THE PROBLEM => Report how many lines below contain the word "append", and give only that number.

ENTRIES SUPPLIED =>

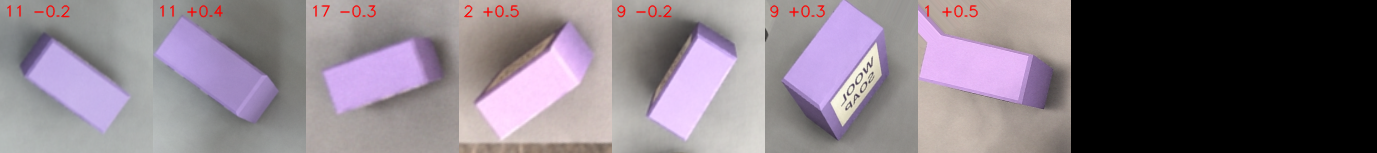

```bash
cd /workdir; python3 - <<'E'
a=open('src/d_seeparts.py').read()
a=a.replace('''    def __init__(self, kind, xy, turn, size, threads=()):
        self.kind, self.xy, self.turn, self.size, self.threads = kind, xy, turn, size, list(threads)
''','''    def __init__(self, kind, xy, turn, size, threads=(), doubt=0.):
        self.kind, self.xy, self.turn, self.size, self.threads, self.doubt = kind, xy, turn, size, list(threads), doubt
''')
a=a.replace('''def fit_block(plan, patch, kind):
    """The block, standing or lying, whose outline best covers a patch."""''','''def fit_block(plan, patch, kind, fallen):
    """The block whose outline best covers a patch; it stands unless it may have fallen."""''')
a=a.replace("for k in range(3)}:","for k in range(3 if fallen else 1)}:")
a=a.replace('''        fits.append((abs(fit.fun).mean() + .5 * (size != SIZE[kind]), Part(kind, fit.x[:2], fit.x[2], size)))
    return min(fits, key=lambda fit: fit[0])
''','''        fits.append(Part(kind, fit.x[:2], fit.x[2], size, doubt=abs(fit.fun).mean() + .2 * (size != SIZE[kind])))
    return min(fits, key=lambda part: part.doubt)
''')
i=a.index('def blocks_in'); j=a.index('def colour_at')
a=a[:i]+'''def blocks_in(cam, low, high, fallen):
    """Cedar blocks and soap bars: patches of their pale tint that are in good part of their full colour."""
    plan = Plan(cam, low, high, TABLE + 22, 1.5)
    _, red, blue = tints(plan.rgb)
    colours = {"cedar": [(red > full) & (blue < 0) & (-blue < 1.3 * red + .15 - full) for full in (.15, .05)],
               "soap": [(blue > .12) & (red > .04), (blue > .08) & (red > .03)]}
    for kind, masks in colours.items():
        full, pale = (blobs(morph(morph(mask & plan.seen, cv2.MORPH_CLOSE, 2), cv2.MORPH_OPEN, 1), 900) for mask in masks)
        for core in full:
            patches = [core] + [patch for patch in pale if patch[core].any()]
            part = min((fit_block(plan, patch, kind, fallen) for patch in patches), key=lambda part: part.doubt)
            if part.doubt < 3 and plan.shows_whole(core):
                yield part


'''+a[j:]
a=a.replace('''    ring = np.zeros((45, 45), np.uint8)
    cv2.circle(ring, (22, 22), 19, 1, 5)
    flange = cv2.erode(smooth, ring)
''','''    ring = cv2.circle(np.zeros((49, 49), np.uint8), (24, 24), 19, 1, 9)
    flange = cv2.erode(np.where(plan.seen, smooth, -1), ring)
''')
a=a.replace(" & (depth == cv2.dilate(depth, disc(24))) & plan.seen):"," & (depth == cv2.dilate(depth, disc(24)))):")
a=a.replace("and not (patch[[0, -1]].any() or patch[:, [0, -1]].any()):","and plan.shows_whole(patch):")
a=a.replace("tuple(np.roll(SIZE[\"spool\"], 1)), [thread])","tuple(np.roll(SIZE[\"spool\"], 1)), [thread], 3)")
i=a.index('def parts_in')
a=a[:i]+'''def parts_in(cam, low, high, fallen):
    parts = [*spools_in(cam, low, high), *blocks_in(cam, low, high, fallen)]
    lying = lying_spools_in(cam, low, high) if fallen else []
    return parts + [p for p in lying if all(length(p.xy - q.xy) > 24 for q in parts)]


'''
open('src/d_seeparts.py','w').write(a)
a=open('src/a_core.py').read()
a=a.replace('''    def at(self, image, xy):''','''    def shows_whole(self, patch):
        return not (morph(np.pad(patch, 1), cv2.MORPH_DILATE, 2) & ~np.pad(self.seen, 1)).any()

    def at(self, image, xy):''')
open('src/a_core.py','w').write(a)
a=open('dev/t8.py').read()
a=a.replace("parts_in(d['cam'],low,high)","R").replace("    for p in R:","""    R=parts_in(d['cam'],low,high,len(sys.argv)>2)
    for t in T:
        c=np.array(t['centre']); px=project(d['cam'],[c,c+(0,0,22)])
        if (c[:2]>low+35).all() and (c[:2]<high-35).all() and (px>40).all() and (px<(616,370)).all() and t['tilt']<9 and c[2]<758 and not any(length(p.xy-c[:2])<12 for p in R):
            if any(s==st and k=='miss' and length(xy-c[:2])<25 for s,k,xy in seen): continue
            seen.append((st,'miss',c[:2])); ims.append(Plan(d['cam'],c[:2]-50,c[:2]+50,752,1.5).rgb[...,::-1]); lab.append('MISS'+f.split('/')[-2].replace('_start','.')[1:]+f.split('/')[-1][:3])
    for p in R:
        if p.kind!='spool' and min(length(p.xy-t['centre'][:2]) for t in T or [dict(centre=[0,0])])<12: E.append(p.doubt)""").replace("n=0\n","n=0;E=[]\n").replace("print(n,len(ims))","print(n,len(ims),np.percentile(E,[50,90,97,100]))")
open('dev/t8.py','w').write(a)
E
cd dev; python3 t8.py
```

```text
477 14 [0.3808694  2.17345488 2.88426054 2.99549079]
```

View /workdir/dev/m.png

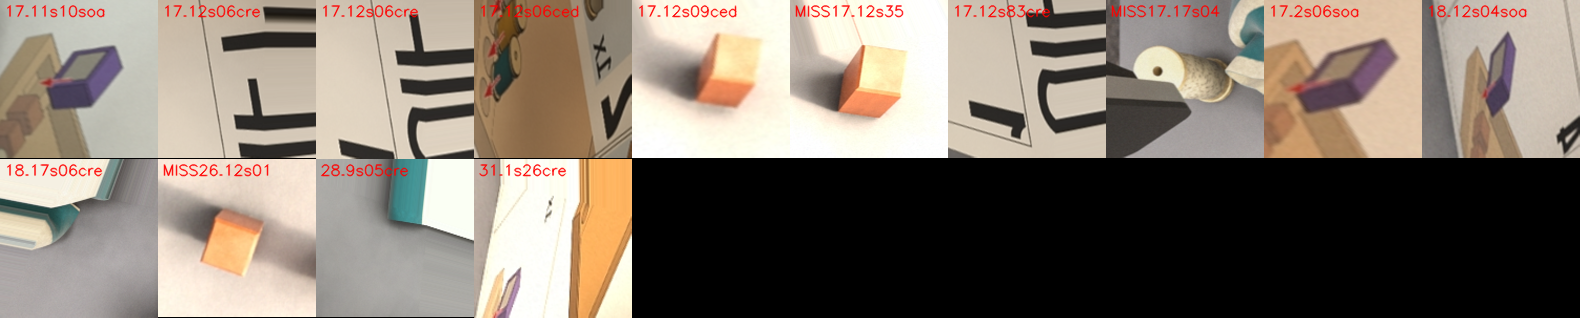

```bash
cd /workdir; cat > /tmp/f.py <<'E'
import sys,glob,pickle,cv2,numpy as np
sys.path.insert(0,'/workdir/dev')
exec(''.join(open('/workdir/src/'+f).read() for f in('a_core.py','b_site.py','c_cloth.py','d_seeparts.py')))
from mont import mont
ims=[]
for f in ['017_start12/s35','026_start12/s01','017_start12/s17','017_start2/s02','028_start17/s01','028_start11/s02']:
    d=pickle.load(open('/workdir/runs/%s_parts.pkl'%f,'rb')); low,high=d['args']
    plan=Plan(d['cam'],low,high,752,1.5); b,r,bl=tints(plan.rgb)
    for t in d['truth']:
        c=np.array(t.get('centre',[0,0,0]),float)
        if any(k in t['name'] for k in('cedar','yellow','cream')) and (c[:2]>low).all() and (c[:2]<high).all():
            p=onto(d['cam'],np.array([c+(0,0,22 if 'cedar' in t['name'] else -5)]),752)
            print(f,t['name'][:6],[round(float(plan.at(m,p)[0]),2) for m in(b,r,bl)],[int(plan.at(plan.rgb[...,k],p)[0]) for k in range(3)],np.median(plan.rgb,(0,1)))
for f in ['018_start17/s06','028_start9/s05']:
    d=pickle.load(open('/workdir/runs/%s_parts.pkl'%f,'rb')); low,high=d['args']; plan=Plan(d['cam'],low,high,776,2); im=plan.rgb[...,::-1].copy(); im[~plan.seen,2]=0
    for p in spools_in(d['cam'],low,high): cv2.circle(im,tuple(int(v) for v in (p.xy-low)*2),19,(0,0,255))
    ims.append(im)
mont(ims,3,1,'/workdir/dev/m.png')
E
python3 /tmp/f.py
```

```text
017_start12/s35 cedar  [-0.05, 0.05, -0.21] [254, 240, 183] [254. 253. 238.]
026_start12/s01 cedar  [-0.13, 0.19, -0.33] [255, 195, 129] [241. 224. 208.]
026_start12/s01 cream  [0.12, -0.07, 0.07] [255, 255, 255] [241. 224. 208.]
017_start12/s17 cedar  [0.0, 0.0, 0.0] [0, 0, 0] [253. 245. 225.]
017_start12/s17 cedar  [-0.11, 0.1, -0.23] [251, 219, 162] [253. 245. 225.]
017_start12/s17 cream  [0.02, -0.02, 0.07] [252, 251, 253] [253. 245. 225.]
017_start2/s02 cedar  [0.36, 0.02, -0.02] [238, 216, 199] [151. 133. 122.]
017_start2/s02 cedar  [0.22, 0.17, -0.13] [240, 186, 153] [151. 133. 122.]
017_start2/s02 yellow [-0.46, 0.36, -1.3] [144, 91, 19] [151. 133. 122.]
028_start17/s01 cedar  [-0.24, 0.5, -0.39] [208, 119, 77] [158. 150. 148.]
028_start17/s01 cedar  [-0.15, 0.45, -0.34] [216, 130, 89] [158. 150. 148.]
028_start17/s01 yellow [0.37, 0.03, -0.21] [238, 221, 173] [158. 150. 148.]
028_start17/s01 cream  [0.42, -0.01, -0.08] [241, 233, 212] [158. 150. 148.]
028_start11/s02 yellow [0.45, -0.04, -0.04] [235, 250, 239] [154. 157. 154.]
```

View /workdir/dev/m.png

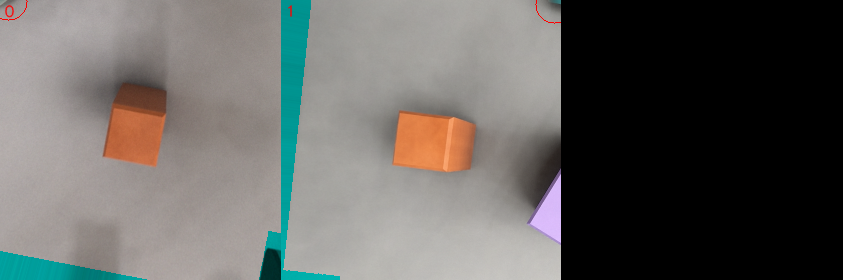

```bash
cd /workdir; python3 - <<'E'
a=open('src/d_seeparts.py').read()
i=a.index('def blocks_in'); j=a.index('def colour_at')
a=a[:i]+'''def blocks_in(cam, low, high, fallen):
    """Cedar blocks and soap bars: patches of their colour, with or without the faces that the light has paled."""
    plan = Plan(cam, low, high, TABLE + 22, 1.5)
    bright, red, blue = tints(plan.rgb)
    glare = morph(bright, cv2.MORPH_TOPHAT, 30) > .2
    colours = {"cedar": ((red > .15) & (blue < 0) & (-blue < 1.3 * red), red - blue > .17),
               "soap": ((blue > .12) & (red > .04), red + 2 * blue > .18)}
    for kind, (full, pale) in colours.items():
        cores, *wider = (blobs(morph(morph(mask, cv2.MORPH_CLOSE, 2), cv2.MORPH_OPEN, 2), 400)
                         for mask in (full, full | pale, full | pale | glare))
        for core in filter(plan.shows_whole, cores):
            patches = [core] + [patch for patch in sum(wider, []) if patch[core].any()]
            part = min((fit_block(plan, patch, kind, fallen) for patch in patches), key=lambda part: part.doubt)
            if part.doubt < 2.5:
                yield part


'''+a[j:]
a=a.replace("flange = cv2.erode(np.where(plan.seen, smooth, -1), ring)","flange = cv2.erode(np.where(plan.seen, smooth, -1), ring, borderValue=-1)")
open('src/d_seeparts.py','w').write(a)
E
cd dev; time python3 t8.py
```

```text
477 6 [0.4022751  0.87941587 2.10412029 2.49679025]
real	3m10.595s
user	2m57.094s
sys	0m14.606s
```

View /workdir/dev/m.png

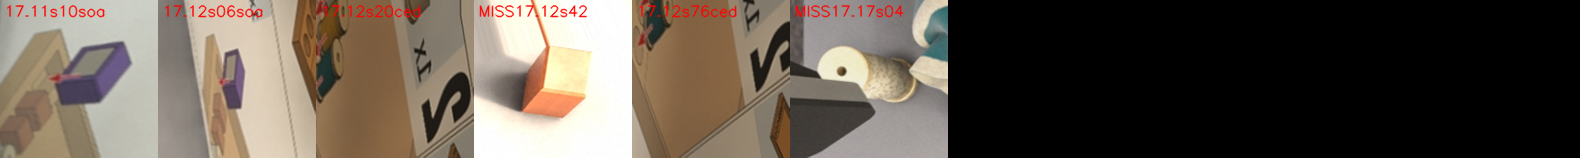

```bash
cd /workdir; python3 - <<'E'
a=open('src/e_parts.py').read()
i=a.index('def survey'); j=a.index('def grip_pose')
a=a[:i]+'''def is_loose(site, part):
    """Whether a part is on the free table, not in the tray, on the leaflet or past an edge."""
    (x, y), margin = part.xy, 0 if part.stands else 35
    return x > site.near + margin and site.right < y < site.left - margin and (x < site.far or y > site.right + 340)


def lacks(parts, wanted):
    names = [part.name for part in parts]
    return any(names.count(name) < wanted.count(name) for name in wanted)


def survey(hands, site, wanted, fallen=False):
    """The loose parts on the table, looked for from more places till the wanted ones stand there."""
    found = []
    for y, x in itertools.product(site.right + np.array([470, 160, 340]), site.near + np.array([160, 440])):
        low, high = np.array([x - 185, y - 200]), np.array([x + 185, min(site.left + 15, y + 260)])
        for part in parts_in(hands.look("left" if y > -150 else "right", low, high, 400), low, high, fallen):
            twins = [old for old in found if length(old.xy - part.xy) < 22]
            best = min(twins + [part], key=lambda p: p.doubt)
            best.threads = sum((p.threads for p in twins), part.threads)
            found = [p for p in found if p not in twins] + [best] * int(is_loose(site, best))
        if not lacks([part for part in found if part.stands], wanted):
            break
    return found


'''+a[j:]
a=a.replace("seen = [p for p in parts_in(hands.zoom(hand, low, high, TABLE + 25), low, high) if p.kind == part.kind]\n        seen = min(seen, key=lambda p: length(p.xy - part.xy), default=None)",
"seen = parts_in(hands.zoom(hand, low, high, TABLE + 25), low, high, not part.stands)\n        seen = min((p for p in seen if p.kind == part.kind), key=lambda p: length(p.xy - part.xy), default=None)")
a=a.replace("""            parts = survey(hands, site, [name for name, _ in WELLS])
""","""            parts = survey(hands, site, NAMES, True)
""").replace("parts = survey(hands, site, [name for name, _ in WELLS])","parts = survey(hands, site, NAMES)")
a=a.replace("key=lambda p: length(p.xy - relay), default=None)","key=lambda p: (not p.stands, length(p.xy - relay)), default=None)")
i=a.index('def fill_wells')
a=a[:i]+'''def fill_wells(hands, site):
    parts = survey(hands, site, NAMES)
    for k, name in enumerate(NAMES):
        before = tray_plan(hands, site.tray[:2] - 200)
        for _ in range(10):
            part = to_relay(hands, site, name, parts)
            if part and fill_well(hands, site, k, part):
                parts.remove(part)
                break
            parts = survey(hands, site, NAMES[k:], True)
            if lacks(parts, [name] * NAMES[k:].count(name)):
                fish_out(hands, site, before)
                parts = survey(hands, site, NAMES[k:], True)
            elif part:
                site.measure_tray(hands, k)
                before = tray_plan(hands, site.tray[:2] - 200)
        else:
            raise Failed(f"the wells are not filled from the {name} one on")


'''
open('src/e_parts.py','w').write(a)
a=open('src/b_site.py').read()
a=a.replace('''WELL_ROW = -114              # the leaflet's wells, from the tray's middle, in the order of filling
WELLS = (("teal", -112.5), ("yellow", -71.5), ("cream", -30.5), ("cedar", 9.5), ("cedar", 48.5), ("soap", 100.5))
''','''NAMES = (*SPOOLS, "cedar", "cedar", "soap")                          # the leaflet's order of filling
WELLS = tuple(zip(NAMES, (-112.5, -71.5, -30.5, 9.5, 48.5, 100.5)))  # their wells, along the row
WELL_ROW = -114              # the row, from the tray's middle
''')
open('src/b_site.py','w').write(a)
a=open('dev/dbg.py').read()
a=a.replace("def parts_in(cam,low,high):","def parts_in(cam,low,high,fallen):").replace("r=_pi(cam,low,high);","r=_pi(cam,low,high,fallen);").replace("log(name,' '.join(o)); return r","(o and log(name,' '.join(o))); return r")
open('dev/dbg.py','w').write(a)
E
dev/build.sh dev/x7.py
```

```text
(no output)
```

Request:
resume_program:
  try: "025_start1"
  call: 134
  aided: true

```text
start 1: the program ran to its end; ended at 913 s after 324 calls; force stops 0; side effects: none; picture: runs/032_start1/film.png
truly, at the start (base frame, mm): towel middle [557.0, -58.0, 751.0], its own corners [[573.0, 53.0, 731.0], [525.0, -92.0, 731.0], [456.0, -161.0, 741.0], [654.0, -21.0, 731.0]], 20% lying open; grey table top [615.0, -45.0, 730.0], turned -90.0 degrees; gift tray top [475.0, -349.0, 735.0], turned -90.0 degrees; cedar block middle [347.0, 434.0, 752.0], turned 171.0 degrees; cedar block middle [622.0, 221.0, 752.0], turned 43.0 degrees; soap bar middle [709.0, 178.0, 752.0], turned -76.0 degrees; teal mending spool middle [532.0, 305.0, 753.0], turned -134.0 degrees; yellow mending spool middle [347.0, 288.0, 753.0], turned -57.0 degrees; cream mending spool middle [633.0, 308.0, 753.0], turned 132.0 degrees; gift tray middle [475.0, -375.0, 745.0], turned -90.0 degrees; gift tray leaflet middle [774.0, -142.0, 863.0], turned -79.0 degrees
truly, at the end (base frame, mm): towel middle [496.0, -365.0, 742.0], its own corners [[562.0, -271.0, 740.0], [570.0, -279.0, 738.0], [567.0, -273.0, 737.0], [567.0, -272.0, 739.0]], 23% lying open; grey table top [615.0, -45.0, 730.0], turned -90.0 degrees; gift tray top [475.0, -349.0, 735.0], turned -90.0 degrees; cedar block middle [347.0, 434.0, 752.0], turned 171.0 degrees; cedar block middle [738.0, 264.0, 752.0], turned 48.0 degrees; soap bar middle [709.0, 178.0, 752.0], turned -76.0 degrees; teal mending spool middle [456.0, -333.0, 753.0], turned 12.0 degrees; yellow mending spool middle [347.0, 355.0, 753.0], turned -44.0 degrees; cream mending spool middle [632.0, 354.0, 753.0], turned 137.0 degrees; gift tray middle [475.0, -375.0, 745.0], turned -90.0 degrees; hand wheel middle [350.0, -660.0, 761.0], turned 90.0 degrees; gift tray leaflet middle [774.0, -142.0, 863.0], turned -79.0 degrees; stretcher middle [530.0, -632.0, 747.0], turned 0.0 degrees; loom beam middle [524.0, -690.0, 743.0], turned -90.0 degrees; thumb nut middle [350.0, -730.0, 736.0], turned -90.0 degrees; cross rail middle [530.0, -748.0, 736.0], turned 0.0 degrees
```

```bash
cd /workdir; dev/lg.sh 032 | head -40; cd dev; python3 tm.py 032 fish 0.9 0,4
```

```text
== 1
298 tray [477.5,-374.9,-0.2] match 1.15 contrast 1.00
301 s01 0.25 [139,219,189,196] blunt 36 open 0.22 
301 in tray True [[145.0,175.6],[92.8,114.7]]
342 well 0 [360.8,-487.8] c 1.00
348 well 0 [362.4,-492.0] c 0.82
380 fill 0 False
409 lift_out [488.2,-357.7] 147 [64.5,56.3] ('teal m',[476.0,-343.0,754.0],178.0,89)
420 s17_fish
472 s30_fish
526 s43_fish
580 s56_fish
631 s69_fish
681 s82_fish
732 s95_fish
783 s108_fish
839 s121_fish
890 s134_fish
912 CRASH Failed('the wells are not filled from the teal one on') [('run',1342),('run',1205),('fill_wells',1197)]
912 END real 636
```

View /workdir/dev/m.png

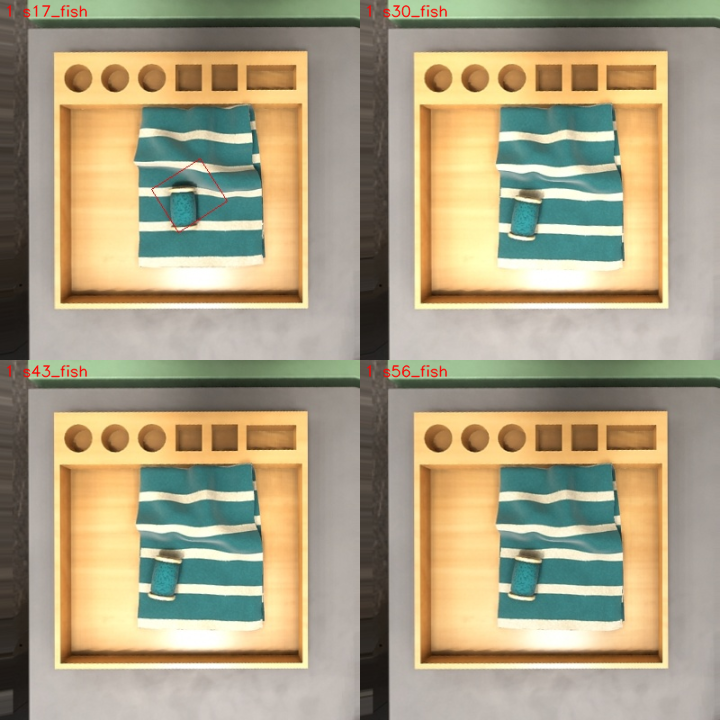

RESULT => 5